“I know,” I say, and my voice goes lower, steadier, because this part cannot be dressed up. “They’ll threaten everyone near you. That’s how they keep peace tidy.”
Draev leans forward slightly, the holo image sharpening around his eyes. “And why now, Commander? You sat on this for years.”
The question is not accusation, not really; it’s a wound asking why it has been left untreated. I could answer with a thousand careful words, with diplomacy and history and ceasefire clauses, but in this room, with surveillance humming through the walls and Selene’s secret now sitting in the open between my ribs, the simplest truth is the only one worth offering.
“Because I am done paying for peace with other people’s lives,” I say quietly. “And because someone braver than I am started digging where the rot lives.”
Draev’s gaze sharpens as if he understands more than I’ve said. “Ardent.”
“Yes.”
He nods once, slow, the motion heavy with respect. “Alright. I’ll draft it. You want full technical detail or a version a senator can understand without drooling?”
“Both,” I answer, and a faint, grim edge enters my voice. “Give them the clean summary and the ugly appendix. Let them choke on the appendix if they try to pretend it’s vague.”
Draev’s mouth quirks. “That’s the Commander I remember.”
Then his expression hardens again. “How do you want it transmitted?”
“Through Coalition diplomatic counsel,” I reply. “Sworn under Vakutan military oath, notarized, time-stamped, and delivered to tribunal evidentiary intake with redundancy. If they ‘corrupt’ one file, there’s another copy sitting in three places.”
Draev’s eyes flash. “They corrupted evidence?”
“Yes.”
His jaw tightens, anger visible even through holo distortion. “Alright. Then we do redundancy. We do ugly redundancy.”
“Good,” I say.
Draev nods, then pauses, and his voice drops. “Commander… you sure you want to light this match?”
I think of Selene standing in the dim archive chamber with her hands braced on cold alloy, refusing to let me die neatly for the comfort of liars, and the answer settles in me with the cold certainty of a blade being seated in its sheath.
“I’m sure,” I reply.
The holo fades as Draev ends the channel, already moving, already doing what I should have demanded years ago, and I remain in the custody cell with the hum of filtered air and the quiet ache of inevitability.

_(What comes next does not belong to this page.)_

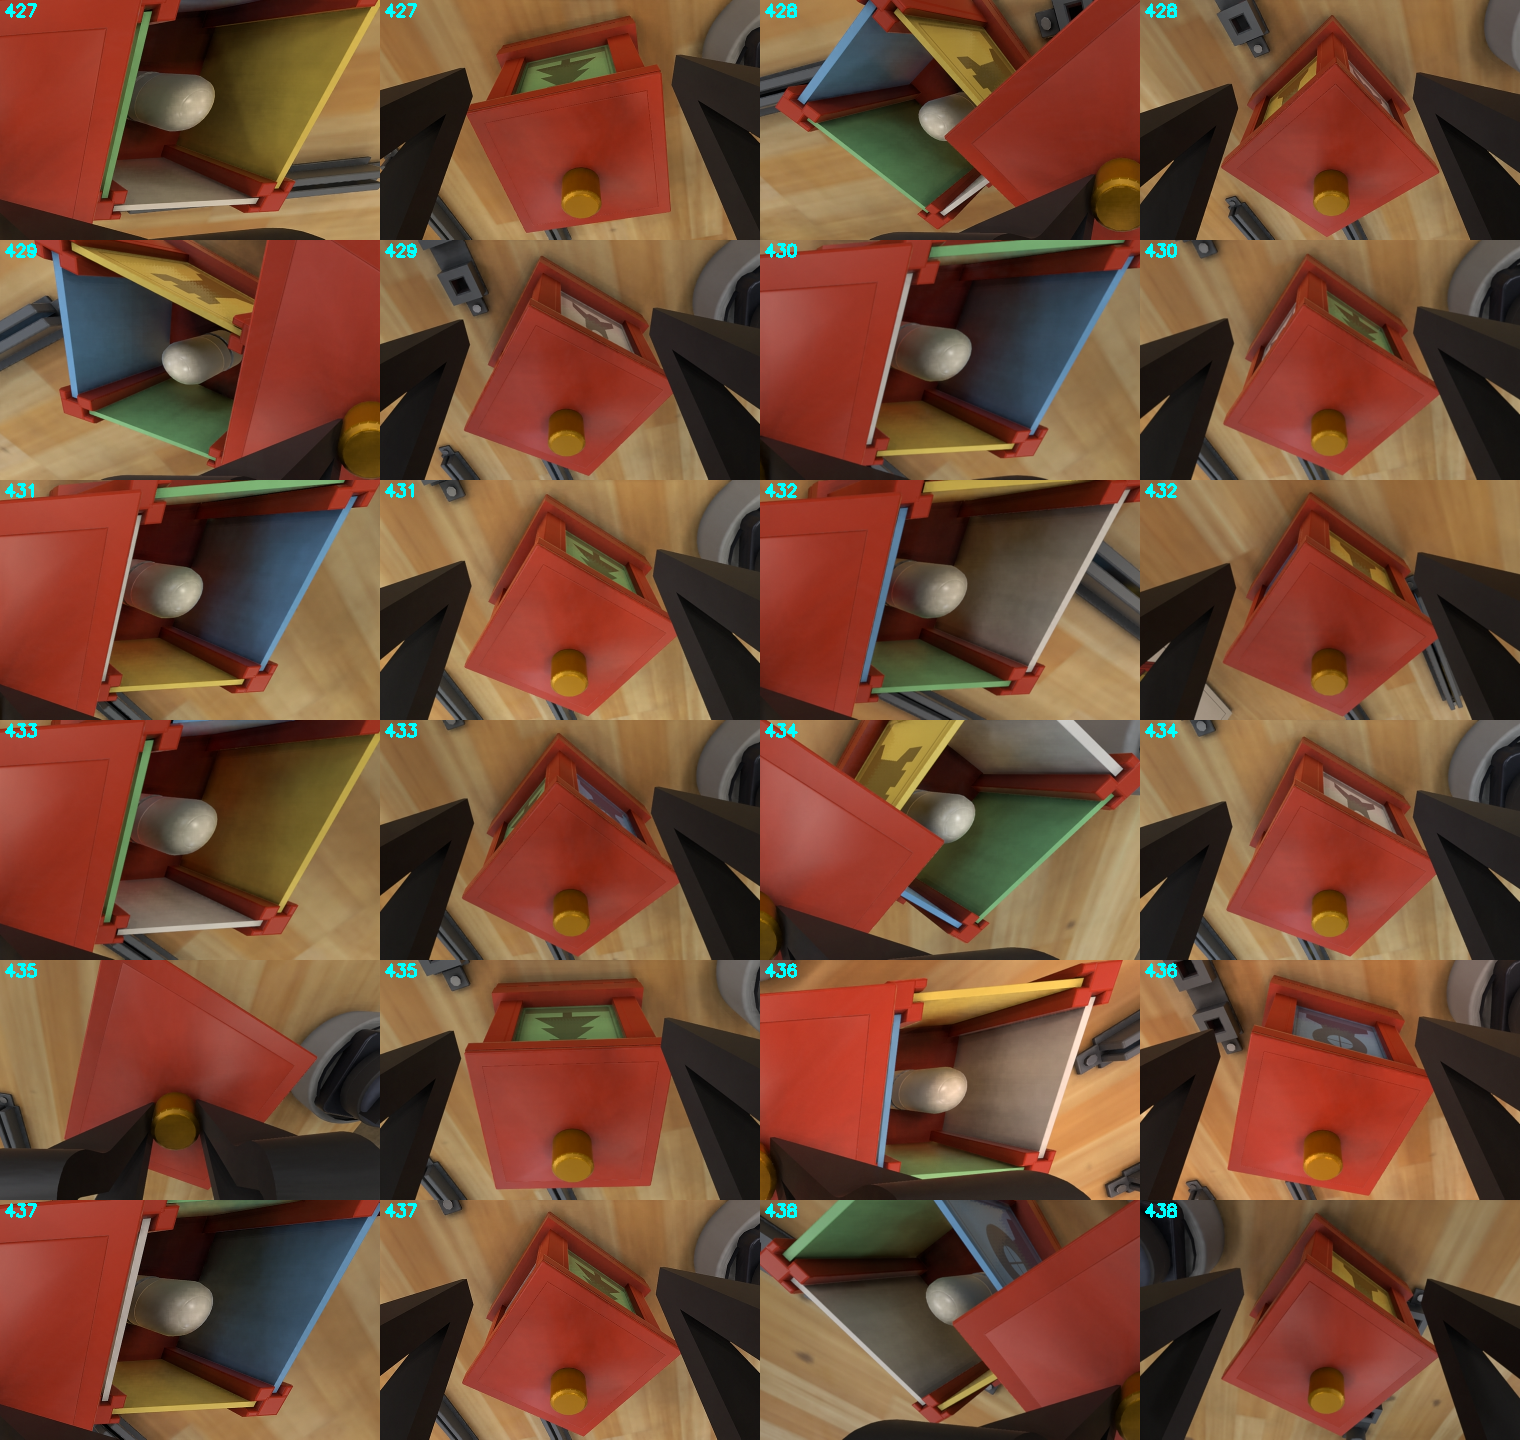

I file the formal submission request immediately, attaching a procedural cover letter through Pellorin’s channel and citing direct relevance to blackout onset and corridor recalibrationverification, then I wait the way you wait for artillery: not with hope, but with readiness.
The response arrives before my pulse has fully settled.
TRIBUNAL LEADERSHIP NOTICE:Request for witness affidavit inclusion denied at this time. Evidence proposed exceeds current prosecutorial focus and falls outside negligence scope pending diplomatic review.
Denied at this time.
The phrase is a soft glove over a hard fist, and the anger that rises in me is not explosive; it is slow, thick, and steady, the kind that keeps you alive in a siege because it does not burn out quickly.
Pellorin calls through the monitored channel an hour later, his face sharp with stress and exhaustion, hair slightly disordered as though he has been running between offices that keep moving their doors.
“They denied it,” he says without preamble.
“I saw,” I reply.
“They’re framing it as scope creep,” he continues, voice tight. “They’re saying the affidavit is outside prosecutorial focus, and Drax is using ‘diplomatic review’ like a shield.”
“They want time,” I say.
“They want you quiet,” Pellorin counters. “And they want Ardent—” He stops, recalibrates, and finishes carefully. “—and they want tribunal staff contained.”